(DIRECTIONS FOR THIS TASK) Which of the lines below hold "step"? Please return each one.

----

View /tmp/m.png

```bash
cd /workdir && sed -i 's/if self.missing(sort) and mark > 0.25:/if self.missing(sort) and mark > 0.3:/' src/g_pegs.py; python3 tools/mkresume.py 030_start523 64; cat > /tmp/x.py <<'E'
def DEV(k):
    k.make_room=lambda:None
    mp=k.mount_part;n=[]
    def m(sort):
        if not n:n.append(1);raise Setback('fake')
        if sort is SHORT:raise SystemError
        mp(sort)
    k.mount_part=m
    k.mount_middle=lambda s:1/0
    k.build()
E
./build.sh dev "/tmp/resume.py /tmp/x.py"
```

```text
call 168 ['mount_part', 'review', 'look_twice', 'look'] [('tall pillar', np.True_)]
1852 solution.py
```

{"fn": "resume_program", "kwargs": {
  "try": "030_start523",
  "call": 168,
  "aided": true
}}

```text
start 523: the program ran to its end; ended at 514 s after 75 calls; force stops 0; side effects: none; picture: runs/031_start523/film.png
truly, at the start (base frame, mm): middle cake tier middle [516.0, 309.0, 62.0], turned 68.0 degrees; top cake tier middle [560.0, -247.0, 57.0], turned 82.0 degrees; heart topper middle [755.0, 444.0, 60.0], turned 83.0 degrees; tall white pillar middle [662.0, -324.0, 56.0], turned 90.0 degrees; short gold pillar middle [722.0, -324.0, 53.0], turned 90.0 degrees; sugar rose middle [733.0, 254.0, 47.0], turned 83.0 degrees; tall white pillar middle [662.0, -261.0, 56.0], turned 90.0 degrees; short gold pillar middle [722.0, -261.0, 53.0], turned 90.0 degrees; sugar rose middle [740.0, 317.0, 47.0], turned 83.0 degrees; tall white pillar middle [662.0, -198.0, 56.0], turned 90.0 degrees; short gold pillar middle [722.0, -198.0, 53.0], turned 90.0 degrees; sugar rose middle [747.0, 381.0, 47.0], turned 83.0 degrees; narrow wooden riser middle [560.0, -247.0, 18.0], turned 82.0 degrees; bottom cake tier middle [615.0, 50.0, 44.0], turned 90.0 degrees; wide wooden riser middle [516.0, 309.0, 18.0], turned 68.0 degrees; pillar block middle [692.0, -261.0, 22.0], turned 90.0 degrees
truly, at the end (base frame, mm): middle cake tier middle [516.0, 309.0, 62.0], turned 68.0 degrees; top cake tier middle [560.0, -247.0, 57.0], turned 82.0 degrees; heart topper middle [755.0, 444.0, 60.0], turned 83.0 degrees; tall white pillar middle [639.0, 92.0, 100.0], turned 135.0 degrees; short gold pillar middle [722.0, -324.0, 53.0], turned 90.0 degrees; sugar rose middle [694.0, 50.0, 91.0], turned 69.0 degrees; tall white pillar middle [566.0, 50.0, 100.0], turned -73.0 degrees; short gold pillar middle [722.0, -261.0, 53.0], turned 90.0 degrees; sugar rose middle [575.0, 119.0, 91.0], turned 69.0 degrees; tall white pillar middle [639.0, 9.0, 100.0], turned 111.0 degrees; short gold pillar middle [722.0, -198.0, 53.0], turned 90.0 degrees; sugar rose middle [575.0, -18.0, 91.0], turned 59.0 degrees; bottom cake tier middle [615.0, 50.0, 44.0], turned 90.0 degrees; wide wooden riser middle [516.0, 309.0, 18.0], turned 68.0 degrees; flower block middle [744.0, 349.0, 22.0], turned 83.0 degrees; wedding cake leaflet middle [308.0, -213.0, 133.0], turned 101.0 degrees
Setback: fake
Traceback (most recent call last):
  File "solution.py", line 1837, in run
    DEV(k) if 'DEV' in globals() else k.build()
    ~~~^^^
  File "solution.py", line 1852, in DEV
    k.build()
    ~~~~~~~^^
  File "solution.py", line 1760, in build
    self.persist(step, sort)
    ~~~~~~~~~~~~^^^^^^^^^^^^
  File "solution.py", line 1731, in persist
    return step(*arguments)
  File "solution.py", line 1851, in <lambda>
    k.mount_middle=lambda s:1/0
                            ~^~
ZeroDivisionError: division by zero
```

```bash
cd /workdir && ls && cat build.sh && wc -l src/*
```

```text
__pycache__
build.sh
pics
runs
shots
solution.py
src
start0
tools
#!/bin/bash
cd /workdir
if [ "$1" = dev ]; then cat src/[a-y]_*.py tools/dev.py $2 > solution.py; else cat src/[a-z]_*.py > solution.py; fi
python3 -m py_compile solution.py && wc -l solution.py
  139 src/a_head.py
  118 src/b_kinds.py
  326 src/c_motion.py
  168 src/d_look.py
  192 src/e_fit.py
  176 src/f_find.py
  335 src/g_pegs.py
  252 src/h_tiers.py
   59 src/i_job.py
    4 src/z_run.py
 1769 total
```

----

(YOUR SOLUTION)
    self.persist(step, sort)
    return step(*arguments)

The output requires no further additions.